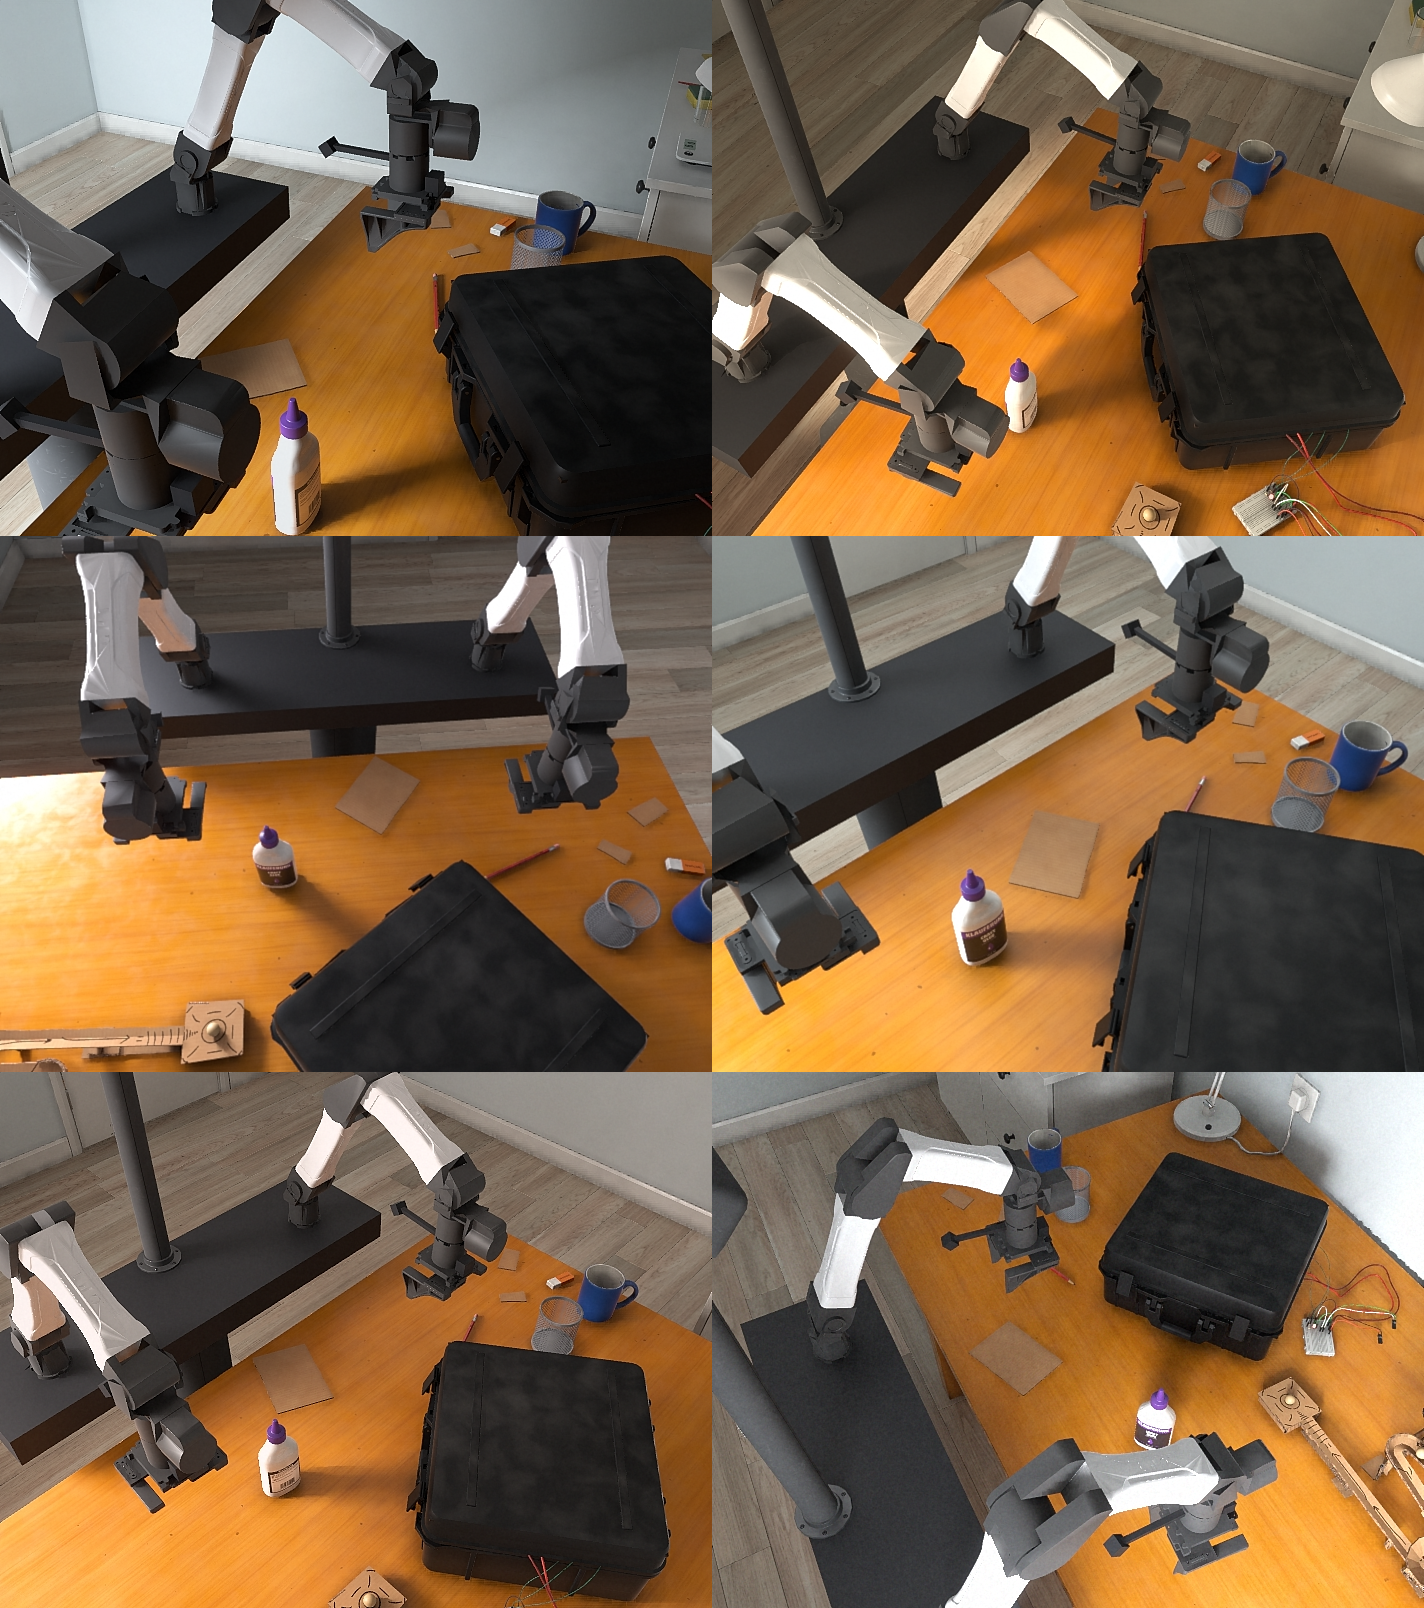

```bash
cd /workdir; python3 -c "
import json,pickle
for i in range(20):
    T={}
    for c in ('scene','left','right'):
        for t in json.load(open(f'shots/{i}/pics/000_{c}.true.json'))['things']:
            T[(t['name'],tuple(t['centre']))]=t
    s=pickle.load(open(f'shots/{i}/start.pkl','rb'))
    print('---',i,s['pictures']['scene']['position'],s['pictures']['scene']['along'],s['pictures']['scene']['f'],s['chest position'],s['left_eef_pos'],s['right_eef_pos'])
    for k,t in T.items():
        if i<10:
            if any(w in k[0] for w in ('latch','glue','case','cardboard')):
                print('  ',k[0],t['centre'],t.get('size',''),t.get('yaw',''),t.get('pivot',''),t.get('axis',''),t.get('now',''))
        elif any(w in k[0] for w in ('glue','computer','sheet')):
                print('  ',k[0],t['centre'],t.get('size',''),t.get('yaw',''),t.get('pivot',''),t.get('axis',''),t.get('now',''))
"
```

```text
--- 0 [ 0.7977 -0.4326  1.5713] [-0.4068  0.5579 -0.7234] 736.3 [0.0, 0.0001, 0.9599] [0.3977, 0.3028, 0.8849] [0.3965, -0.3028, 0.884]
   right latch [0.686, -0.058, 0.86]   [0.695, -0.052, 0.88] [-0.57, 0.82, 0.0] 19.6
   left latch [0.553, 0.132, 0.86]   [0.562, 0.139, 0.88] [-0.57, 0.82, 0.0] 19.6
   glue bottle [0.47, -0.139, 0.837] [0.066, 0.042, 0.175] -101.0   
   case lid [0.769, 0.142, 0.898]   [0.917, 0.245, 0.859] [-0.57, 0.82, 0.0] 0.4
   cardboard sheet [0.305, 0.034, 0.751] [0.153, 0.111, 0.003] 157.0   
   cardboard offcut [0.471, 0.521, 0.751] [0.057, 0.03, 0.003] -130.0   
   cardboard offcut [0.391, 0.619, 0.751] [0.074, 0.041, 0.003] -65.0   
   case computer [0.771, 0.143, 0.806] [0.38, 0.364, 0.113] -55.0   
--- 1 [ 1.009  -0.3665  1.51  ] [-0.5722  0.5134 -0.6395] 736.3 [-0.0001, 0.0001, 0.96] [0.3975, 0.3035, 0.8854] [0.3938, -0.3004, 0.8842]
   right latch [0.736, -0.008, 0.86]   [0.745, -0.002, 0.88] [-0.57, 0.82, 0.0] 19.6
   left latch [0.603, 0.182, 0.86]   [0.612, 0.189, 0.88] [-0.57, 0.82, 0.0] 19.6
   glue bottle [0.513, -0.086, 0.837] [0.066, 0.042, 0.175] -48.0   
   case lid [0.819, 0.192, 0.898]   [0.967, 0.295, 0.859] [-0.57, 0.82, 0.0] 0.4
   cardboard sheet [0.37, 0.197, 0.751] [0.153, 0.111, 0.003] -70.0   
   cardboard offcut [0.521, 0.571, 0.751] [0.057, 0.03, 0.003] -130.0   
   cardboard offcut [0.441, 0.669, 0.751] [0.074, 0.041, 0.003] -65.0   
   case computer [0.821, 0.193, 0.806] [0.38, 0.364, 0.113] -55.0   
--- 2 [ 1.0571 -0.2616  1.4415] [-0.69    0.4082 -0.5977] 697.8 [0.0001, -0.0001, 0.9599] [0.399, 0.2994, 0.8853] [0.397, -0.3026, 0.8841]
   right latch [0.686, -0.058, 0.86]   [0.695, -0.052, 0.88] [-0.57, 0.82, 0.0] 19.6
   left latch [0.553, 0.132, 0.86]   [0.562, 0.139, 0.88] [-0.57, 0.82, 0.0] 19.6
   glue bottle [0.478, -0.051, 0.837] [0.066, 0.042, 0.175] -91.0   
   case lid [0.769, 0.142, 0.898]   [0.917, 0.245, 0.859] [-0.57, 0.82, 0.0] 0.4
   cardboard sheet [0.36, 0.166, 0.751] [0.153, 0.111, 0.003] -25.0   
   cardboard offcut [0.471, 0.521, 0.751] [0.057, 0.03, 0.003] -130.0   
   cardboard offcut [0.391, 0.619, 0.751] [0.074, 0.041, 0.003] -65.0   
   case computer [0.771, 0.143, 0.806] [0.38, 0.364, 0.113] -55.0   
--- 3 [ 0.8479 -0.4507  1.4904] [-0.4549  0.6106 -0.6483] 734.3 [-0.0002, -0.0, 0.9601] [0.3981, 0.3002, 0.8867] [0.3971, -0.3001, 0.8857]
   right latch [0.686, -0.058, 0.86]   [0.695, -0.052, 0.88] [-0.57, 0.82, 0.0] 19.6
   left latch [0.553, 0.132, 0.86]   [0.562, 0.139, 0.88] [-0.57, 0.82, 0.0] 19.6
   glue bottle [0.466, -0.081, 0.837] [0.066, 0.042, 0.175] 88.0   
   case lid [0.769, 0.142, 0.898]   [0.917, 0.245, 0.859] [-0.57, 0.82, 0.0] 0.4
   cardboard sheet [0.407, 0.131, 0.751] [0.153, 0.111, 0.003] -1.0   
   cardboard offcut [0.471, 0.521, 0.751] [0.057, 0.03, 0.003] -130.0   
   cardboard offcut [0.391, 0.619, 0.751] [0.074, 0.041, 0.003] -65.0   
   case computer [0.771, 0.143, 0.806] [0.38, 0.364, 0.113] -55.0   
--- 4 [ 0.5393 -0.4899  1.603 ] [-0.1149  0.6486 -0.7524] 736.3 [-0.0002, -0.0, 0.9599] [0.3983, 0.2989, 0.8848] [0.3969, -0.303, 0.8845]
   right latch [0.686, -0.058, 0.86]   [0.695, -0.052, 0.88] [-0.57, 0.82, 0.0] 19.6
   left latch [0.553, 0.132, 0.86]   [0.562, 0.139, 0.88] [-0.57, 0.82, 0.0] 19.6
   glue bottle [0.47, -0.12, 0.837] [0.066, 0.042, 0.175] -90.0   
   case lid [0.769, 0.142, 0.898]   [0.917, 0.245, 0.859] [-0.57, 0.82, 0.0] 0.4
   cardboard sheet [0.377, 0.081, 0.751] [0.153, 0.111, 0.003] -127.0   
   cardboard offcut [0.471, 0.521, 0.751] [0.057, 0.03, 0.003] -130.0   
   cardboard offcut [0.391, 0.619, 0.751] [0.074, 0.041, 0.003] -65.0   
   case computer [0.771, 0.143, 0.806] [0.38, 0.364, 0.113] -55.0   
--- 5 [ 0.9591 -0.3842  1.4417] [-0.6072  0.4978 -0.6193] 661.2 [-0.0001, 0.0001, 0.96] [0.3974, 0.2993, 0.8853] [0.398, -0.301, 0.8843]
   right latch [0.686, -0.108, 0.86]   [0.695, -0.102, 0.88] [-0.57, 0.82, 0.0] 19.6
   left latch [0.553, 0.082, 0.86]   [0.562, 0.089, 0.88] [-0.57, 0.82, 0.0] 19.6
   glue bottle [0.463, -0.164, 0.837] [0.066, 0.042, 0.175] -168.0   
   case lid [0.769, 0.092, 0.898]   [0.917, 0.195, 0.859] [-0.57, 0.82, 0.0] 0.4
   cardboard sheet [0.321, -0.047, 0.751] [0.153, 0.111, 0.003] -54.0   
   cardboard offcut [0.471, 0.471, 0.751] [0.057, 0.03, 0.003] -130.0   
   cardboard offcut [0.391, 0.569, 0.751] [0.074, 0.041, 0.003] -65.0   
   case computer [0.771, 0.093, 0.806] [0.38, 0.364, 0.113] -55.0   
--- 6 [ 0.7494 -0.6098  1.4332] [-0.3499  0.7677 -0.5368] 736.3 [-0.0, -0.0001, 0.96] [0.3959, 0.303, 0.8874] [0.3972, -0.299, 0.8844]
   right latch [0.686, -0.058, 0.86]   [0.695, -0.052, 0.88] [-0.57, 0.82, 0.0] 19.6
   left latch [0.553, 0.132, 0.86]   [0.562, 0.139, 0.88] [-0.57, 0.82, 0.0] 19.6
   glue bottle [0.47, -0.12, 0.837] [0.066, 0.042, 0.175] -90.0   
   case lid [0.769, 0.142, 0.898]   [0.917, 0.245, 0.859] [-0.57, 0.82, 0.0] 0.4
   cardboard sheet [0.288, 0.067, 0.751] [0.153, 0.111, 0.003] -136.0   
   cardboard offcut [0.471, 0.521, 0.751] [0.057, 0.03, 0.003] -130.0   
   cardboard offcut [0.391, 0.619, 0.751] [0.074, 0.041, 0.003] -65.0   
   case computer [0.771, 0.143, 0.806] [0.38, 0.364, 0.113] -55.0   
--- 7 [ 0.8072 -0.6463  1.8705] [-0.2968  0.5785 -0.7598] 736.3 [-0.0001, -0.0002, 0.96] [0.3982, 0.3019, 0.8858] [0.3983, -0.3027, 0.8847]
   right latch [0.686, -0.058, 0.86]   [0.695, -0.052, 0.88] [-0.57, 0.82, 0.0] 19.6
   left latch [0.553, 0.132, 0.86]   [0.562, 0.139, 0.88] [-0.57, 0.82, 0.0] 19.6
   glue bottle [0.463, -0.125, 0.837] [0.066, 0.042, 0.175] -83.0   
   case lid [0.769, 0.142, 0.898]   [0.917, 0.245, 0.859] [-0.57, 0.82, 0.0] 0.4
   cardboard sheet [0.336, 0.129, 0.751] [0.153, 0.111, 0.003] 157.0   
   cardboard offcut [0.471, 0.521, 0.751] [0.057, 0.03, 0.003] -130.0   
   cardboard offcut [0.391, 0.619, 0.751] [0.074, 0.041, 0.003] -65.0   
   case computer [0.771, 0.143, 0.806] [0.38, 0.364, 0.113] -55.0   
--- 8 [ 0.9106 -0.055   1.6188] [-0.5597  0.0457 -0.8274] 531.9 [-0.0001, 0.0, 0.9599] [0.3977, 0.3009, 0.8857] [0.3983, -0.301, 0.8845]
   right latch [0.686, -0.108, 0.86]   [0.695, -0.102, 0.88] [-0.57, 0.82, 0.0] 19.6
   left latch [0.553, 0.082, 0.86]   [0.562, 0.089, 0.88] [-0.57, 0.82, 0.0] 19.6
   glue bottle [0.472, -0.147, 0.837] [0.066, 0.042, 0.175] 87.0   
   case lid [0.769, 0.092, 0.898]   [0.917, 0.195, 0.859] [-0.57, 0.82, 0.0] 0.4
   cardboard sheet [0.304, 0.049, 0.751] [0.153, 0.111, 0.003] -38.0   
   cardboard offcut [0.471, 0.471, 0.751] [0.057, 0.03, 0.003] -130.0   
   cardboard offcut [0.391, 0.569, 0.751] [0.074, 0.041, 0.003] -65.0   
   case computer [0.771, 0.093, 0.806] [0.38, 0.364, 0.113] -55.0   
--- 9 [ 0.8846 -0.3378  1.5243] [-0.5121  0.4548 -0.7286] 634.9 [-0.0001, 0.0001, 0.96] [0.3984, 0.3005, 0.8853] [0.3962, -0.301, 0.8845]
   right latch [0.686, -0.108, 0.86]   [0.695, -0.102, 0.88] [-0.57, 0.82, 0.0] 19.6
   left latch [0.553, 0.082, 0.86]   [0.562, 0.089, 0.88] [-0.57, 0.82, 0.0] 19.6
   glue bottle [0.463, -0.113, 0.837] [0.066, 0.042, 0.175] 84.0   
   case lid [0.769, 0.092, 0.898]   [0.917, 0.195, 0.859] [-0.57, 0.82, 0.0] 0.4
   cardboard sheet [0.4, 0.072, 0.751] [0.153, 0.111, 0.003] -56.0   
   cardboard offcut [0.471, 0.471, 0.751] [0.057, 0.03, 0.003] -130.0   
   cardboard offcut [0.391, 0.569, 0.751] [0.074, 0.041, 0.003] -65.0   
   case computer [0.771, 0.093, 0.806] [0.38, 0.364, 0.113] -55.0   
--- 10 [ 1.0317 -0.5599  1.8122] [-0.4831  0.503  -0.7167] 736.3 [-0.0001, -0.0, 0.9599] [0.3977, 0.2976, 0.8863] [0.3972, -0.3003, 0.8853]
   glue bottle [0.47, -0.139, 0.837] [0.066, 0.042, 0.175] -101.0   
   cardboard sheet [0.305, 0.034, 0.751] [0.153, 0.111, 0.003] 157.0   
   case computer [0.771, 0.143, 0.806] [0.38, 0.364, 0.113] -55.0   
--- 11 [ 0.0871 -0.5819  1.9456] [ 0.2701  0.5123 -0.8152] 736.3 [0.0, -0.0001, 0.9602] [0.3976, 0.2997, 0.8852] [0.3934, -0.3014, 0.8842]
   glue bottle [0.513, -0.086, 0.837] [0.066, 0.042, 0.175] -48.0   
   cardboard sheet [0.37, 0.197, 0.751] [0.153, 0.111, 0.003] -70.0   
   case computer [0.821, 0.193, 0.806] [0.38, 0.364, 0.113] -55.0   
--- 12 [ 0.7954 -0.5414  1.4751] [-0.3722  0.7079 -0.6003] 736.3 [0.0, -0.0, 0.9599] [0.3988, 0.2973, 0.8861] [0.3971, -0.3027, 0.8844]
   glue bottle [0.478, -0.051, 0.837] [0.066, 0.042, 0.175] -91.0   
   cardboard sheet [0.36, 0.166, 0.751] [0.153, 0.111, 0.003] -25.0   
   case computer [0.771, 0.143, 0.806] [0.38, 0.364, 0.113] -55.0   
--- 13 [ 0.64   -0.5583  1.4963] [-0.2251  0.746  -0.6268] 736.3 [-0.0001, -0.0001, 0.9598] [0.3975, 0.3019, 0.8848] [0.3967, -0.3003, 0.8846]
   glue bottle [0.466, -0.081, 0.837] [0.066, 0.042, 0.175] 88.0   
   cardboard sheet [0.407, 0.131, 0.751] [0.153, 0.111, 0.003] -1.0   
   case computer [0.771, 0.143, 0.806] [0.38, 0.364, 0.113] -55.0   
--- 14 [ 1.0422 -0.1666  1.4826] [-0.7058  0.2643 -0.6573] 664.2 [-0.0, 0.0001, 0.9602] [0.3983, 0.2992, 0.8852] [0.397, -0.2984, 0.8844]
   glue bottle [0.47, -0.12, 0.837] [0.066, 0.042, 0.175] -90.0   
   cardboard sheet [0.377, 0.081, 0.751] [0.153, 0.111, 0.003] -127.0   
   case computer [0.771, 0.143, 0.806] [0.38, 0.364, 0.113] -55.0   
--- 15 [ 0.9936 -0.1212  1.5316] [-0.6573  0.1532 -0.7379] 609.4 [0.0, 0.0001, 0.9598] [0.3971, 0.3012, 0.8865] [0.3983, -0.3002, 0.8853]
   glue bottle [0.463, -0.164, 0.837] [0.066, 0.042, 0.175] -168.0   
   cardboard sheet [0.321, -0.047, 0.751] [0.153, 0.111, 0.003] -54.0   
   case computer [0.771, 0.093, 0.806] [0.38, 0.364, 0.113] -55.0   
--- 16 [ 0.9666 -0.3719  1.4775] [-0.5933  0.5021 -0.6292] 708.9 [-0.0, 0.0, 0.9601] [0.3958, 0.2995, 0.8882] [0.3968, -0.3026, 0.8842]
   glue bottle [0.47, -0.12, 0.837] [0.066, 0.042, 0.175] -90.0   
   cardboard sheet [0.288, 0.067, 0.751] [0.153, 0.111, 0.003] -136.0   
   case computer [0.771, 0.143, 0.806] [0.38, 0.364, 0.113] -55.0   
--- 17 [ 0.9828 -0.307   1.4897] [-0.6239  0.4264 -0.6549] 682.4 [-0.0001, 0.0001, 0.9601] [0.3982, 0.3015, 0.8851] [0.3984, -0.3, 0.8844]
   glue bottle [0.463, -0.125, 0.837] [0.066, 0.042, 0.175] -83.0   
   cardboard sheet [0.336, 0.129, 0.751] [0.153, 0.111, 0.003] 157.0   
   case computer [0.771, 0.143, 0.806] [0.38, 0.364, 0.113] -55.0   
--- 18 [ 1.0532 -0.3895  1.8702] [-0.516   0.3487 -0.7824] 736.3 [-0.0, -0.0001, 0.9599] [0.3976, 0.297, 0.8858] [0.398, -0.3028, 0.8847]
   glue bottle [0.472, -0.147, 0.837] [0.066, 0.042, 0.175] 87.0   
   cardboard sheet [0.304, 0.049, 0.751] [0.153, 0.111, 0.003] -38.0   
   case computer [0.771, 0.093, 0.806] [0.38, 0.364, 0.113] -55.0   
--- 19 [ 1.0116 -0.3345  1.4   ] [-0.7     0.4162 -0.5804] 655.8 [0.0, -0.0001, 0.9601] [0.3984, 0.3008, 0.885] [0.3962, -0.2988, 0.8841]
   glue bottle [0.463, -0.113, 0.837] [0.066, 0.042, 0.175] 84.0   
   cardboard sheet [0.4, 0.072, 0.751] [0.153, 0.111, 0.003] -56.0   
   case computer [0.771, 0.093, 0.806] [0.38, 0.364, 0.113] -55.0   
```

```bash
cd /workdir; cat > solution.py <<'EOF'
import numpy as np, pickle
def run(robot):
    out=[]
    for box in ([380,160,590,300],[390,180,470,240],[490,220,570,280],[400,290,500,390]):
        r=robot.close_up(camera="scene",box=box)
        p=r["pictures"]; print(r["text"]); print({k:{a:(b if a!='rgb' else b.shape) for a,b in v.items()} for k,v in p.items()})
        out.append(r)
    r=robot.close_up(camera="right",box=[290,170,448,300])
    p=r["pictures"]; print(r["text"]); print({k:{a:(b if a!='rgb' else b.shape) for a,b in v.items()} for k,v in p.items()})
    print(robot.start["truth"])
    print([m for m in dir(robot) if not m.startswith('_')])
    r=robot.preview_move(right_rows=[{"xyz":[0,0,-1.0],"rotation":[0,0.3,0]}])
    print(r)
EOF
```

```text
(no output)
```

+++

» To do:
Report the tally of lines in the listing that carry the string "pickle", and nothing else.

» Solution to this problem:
3